Intelligent delivery will be a topic that we continue to talk about throughout this presentation in different ways. But intelligent delivery means that it is usable, pertinent, current and available to the right user at the right time. Only by combing all three of these do we get actionable knowledge. Now, this formula, what it really does is it frees information that’s been trapped in the enterprise. It improves the speed and quality of information flow throughout the enterprise, and it leverages operating cost. In other words, it enables knowledge workers in today’s world.
But the key issue about anything that you are working in on the intelligent side is that data must be mined, managed, leveraged, and adopted. And the key issue in adoption is that not everybody will use information that is given to them unless they find that it can directly help them in what they are trying to accomplish today at this very moment. And that’s when where new technologies need to play a key role in making information easily usable and available.
Another thing that we need to keep in mind is that we believe in enterprise intelligence is the glue between the marketplace and financial services. If you look on the left hand side, we talked about all the keys to organic growth, building customer loyalty through satisfaction, customer experience, customer engagement and managing the business processes associated with that.
On the far right, you see that technology has several initiatives, and again there is a process and relationship management issue that’s associated with technology as well. But we have all known for years that the business and technology sides of financial services have a challenge in communicating with each other.
Develop a Common BI Language
In business intelligence, customer intelligence and knowledge management, all of these things you see on the intelligence side, it becomes a common language for technology people and business people in coming together and serving the marketplace in a better way. And again, process management is important in all three because every function within a financial institution or every function that a customer experiences has a process associated with it, and managing that process is critical to being successful in gaining and leveraging the intelligence successfully.
So what are some of the challenges involved with becoming confident in enterprise intelligence? We are not going to spend a lot of time on this because those of you in the financial services industry understand these all too well.

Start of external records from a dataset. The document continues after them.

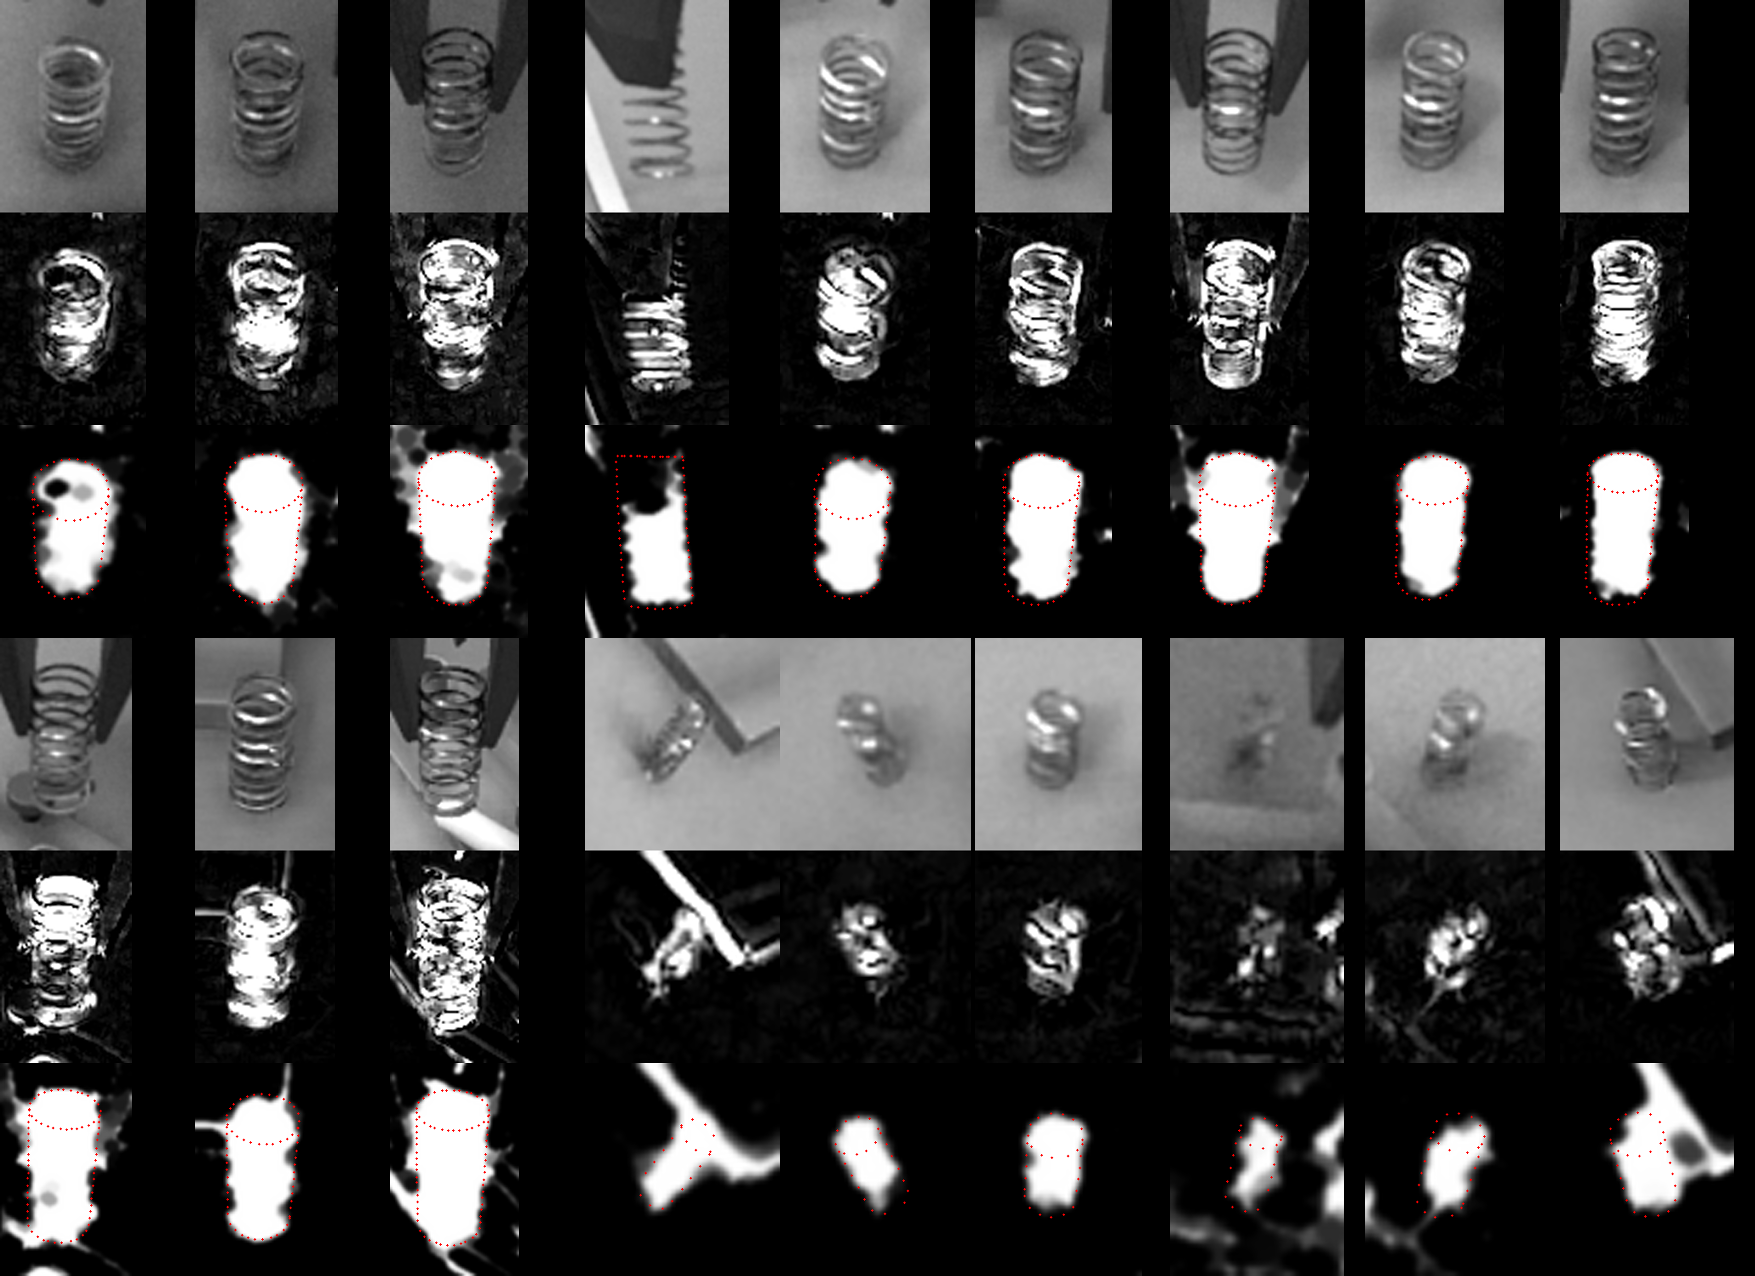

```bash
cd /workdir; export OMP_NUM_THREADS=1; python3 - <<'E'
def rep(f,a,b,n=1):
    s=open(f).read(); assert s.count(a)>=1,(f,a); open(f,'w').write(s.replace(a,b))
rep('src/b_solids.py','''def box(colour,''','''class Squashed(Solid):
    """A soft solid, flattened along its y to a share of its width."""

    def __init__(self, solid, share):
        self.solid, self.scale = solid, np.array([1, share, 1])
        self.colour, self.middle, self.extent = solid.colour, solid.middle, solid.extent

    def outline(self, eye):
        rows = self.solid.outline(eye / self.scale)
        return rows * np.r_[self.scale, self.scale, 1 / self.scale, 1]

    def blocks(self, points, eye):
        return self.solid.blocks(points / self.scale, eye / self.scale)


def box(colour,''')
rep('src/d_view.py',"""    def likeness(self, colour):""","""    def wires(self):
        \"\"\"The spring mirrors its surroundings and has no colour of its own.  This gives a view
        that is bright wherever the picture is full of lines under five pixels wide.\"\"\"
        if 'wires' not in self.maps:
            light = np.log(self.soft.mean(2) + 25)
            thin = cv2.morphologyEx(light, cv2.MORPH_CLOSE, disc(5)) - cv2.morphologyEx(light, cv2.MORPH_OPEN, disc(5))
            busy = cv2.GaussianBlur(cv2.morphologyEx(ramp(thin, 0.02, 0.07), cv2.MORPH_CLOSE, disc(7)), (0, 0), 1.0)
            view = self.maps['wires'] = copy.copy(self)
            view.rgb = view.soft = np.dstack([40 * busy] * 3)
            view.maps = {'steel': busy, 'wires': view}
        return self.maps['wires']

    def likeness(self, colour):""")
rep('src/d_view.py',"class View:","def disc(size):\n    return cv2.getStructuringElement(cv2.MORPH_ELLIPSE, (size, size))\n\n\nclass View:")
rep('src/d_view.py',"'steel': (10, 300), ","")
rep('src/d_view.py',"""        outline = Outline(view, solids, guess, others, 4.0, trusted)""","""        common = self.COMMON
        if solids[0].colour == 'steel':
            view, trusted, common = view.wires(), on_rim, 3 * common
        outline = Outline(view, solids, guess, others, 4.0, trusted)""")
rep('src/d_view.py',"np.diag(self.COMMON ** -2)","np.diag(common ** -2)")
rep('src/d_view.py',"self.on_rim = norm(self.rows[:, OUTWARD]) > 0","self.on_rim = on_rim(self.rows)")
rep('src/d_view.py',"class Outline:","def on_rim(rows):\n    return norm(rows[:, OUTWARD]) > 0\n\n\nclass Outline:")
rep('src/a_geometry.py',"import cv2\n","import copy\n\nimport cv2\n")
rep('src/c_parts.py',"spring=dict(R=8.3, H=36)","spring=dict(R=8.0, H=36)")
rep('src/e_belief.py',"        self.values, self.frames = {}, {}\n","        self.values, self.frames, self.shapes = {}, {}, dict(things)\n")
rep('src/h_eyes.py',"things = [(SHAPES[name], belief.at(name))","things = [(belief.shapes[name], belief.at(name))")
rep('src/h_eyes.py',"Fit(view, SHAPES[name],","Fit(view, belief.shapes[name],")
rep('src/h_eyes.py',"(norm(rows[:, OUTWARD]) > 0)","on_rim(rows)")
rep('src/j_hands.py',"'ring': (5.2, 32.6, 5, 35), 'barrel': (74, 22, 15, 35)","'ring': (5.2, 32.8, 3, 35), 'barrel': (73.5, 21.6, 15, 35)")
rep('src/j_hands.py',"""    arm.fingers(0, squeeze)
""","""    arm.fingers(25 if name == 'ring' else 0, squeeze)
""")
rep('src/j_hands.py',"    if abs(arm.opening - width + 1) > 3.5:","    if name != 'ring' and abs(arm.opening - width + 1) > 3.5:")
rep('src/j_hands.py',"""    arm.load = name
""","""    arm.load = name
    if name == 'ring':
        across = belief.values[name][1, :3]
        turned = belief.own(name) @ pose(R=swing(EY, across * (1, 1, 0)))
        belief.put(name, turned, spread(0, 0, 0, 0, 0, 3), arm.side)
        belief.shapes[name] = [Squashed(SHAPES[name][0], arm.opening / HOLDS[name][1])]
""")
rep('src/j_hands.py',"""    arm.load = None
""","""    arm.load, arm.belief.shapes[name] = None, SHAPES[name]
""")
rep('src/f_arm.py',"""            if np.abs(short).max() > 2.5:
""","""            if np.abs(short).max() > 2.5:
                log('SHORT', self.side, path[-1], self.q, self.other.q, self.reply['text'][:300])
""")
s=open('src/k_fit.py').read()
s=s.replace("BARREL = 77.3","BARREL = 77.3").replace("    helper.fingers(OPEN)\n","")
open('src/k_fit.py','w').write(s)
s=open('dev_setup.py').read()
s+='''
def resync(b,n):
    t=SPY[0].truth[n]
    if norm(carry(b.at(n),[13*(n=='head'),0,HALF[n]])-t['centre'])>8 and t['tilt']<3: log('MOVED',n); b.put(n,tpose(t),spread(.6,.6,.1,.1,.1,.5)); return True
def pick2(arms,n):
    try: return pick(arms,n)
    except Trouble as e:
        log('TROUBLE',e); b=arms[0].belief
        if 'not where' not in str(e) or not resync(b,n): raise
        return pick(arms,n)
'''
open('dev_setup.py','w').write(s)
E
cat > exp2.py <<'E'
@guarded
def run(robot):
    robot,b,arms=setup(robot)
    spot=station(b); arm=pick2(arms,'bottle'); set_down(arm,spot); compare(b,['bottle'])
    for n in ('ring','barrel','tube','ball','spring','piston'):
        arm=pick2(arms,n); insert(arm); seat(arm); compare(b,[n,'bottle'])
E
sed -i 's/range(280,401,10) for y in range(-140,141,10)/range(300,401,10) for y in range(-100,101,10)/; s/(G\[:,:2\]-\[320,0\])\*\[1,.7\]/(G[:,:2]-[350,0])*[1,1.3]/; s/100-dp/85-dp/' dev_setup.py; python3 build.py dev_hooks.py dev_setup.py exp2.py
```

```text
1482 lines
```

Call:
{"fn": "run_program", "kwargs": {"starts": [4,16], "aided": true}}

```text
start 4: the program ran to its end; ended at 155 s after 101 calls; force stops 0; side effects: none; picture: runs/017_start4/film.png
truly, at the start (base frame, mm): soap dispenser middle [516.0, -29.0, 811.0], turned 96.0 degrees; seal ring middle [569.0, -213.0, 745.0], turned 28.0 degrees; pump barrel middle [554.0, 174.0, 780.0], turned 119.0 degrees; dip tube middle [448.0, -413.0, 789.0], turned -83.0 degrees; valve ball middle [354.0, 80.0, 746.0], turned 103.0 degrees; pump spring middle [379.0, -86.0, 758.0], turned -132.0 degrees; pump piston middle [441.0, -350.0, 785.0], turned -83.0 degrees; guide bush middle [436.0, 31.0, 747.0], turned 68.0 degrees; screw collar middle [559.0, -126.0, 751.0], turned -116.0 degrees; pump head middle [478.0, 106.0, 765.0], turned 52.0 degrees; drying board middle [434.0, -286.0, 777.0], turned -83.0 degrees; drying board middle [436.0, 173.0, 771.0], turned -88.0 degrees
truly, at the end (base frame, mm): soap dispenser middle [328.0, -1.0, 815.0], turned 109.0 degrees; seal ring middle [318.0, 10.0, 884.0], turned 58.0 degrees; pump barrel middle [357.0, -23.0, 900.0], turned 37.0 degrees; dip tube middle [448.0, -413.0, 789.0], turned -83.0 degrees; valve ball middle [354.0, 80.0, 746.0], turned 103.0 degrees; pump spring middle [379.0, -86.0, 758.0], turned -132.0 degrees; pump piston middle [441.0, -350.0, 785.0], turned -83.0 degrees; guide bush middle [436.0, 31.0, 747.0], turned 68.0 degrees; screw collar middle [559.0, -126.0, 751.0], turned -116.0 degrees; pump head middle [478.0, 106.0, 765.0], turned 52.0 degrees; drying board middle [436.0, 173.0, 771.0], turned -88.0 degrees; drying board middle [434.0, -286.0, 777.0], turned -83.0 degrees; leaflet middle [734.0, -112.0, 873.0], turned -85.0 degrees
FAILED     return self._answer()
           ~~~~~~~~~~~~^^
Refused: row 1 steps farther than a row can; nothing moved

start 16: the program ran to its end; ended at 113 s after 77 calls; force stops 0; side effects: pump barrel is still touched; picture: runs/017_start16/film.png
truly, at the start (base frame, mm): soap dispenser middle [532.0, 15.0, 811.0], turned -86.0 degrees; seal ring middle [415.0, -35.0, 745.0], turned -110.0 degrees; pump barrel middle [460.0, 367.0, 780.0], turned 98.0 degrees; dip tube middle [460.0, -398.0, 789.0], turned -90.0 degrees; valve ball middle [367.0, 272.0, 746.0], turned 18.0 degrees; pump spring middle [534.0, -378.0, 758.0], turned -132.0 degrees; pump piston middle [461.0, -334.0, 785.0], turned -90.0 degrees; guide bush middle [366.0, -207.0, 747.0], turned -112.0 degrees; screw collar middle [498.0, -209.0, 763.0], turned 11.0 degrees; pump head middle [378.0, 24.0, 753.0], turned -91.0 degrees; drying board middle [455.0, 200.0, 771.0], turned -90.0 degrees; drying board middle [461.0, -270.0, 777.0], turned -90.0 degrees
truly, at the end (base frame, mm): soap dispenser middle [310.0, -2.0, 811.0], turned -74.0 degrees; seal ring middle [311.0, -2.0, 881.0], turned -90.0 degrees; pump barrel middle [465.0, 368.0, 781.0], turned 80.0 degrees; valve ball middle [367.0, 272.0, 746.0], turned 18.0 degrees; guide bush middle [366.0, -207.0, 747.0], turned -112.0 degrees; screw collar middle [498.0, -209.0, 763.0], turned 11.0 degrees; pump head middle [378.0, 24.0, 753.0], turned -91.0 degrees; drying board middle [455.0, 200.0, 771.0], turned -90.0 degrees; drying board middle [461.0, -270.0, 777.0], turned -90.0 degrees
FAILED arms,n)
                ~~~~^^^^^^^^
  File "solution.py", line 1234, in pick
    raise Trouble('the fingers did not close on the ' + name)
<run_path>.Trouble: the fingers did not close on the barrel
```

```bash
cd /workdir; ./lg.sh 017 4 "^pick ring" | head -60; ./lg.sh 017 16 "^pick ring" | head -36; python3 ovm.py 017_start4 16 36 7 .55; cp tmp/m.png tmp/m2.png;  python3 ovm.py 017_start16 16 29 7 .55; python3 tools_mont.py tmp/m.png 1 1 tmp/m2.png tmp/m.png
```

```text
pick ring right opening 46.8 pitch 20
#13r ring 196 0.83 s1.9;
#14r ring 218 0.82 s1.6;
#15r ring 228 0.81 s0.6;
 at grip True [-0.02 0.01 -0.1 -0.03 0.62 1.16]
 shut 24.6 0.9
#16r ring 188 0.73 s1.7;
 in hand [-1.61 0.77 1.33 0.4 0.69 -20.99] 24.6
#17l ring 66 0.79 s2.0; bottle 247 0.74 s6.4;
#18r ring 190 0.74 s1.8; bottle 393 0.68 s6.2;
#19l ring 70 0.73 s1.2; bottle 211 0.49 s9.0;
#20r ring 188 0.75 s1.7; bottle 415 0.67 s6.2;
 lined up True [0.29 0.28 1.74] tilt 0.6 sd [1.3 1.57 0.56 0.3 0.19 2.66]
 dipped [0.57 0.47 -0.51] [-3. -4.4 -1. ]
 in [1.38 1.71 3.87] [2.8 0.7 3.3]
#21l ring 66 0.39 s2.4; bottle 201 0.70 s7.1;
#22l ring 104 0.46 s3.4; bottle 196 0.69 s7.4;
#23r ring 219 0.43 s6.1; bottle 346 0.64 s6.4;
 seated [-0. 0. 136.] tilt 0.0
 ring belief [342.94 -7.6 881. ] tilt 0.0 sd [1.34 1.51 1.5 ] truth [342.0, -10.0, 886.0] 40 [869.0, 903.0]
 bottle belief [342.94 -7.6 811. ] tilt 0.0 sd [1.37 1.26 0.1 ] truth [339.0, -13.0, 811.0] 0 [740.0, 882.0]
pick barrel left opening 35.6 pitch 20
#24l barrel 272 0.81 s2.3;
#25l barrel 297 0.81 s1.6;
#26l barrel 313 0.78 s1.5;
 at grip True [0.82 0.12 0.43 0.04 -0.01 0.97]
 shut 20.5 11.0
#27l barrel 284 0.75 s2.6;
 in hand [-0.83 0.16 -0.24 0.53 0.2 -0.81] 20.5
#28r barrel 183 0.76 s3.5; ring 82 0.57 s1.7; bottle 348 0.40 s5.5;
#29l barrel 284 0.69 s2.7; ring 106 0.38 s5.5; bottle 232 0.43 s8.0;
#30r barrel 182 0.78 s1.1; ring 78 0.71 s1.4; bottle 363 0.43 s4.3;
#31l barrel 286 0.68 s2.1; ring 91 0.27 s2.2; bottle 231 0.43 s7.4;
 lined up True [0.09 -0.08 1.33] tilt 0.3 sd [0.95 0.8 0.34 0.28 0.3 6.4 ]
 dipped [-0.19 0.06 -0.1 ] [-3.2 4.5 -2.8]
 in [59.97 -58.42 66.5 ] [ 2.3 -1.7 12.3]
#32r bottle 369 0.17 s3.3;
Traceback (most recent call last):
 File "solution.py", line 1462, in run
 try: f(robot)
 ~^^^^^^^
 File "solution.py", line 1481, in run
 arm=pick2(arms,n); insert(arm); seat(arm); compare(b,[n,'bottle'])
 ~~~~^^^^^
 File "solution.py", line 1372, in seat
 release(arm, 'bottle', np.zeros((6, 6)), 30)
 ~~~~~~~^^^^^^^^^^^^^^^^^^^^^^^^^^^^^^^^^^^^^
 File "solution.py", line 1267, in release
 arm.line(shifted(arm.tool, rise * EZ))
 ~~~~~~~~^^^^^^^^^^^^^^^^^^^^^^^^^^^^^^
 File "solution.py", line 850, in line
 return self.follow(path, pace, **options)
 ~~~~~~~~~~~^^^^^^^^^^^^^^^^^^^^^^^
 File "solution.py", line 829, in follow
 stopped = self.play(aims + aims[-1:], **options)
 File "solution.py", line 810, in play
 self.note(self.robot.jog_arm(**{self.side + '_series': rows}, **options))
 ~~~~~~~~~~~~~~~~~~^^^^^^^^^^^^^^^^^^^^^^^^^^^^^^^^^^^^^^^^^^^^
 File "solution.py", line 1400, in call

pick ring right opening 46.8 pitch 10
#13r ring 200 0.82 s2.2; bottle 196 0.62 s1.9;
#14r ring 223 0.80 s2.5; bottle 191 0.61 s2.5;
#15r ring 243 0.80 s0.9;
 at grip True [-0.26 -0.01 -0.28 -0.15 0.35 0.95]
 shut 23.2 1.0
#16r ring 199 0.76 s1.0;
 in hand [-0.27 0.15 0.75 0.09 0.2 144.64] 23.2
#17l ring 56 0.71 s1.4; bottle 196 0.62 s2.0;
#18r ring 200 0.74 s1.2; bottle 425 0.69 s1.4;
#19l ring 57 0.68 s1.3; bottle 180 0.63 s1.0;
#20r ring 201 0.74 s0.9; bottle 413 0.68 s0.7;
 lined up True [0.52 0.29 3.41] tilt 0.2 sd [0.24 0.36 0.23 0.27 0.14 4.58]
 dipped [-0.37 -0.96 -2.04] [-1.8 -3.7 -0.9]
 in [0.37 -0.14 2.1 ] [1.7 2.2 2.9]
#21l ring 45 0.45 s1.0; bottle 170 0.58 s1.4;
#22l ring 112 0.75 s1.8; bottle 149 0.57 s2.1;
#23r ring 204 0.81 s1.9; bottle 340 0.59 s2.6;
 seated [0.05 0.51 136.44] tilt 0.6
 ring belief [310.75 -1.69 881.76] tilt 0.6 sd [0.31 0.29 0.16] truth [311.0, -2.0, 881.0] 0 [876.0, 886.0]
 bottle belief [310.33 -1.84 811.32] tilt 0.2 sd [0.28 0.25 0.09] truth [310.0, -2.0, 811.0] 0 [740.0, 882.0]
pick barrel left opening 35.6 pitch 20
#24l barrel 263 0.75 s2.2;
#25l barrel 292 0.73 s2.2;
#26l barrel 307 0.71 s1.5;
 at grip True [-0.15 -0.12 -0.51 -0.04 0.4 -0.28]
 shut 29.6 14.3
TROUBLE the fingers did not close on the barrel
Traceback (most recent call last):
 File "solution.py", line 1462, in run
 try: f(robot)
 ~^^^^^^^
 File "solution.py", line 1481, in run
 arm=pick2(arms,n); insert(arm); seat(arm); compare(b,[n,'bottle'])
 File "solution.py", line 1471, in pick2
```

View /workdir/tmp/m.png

Pretty clearly, siloed architectures compound the ability to use information in the institution. On the right hand side from the bottom up, you can see that we have all the different product systems. We have business silos, including third parties and alliances where sometimes information is not available at all, and you have no visibility into what they are doing in their alliance capacity with you.
Delivery channels are continuing to expand, and the mobility side of things is rapidly growing on a global basis to include iPads, cell phones as well as other mobile devices that are going to be delivered in financial services and where transactions are now rapidly becoming part of the normal delivery mechanism.